16. The apparatus of claim 1, wherein the processor circuit is configured to:
determine, based on a corresponding risk area of interest, a risk level of each of the objects of interest positioned in a lane adjacent to and in opposite direction from a current lane in which the vehicle is driving,
select, based on the determined risk level of each of the objects of interest, an escape target position of the vehicle, and
determine, based on a preset acceleration value, an acceleration value and a deceleration value for the vehicle to reach the escape target position.
17. The apparatus of claim 16, wherein the processor circuit is configured to:
determine that an object of interest is at a high risk based on:
a minimum distance between a lane in a direction of the vehicle and the object of interest in a lane occupied by the object of interest being less than a first threshold, and
a vertical distance between a center of the lane occupied by the object of interest and a center of the object of interest exceeding a second threshold.
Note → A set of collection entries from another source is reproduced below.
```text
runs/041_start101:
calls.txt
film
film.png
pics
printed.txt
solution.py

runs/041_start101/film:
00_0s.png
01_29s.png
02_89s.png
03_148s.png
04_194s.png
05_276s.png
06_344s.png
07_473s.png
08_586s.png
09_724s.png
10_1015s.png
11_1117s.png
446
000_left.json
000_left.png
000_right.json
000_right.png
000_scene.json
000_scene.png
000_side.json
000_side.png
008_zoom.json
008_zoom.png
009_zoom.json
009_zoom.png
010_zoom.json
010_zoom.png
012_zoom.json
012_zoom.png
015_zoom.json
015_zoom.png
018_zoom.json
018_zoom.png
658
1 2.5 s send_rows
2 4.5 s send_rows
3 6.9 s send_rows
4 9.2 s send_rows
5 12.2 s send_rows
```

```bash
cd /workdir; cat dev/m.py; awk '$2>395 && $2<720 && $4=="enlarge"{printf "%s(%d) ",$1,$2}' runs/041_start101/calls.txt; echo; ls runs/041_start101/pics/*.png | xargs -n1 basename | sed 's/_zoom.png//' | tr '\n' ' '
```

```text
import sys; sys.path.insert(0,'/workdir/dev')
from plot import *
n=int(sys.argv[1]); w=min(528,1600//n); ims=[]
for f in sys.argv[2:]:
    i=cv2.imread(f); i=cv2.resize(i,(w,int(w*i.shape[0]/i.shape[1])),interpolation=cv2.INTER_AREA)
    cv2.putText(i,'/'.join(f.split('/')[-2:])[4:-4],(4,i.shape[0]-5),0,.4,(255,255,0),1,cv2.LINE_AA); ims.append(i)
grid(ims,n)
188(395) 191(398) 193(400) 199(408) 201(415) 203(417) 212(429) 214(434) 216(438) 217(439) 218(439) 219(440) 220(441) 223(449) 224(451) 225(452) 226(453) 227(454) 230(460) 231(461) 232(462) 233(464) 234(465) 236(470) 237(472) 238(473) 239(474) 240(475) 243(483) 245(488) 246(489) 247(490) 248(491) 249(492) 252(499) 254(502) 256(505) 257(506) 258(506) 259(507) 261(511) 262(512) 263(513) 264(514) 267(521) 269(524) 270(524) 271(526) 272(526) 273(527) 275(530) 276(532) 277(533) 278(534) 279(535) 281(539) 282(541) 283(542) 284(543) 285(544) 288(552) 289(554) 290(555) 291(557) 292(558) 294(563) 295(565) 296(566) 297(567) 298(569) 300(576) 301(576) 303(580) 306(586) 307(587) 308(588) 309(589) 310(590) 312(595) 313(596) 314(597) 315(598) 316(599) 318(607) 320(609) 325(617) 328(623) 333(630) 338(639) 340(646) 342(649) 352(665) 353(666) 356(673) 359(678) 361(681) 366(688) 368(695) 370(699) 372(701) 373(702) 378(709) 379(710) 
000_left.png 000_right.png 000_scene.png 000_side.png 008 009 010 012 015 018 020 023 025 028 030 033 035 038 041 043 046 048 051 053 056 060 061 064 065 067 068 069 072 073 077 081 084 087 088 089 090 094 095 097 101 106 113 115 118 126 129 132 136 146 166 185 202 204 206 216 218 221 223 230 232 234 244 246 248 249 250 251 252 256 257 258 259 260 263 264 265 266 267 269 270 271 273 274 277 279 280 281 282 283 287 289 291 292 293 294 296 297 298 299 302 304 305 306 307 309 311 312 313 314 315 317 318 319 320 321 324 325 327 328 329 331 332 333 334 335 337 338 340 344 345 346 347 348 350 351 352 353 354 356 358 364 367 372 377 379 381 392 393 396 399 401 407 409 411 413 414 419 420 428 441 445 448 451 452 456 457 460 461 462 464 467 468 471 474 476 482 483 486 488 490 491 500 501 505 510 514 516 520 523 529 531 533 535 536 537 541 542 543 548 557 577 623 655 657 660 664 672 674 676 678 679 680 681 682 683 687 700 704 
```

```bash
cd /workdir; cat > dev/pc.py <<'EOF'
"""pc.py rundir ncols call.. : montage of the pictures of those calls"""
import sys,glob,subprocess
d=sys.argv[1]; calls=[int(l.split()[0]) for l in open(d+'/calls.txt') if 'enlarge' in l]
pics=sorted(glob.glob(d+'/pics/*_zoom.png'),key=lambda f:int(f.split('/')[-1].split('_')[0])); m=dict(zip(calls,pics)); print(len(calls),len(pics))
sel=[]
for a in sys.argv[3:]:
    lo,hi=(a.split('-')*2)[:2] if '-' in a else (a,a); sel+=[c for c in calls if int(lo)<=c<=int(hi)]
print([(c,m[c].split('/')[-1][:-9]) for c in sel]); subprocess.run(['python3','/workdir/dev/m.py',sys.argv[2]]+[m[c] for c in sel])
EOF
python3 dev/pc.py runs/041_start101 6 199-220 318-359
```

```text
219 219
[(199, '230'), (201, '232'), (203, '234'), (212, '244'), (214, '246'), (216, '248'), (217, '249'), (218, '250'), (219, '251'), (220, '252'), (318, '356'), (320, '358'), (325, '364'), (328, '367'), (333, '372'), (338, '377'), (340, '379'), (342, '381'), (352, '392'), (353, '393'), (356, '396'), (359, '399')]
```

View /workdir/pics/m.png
18. The apparatus of claim 16, wherein the processor circuit is configured to:
based on absence of an object of interest having a risk level exceeding a threshold, select, as a point of the escape target position, a position where the vehicle exits the blind spot after a predetermined time period, and
based on presence of an object of interest having a risk level exceeding the threshold, select, as a point of the escape target position, a position corresponding to a rear bumper of the object of interest having a risk level exceeding the threshold after the predetermined time period, to prevent the vehicle from passing adjacent to the object of interest having the risk level exceeding the threshold.
19. An apparatus of a vehicle, the apparatus comprising:
a processor; and
a memory storing at least one instruction that, when executed by the processor communicating with the memory, is configured to cause the apparatus to:
receive information related to positions and speeds of a plurality of vehicles within a threshold distance from the vehicle;
determine whether the vehicle is located within a blind spot of at least one of the plurality of vehicles, wherein the blind spot corresponds to an area within a threshold range of angles extending rearward from a side mirror of the at least one of the plurality of vehicles;
identify, based on a speed difference between the vehicle and each of the at least one of the plurality of vehicles, a risk area of interest for each of the at least one of the plurality of vehicles;
output, based on the risk areas of interests, a signal indicating a target position for exiting the blind spot; and
control, based on the signal, driving of the vehicle to move toward the target position.
20. A method performed by an apparatus of a vehicle, the method comprising:
receiving information related to positions and speeds of a plurality of vehicles within a threshold distance from the vehicle;
determining whether the vehicle is located within a blind spot of at least one of the plurality of vehicles, wherein the blind spot corresponds to an area within a threshold range of angles extending rearward from a side mirror of the at least one of the plurality of vehicles;
identifying, based on a speed difference between the vehicle and each of the at least one of the plurality of vehicles, a risk area of interest for each of the at least one of the plurality of vehicles;
outputting, based on the risk areas of interests, a signal indicating a target position for exiting the blind spot; and
controlling, based on the signal, driving of the vehicle to move toward the target position.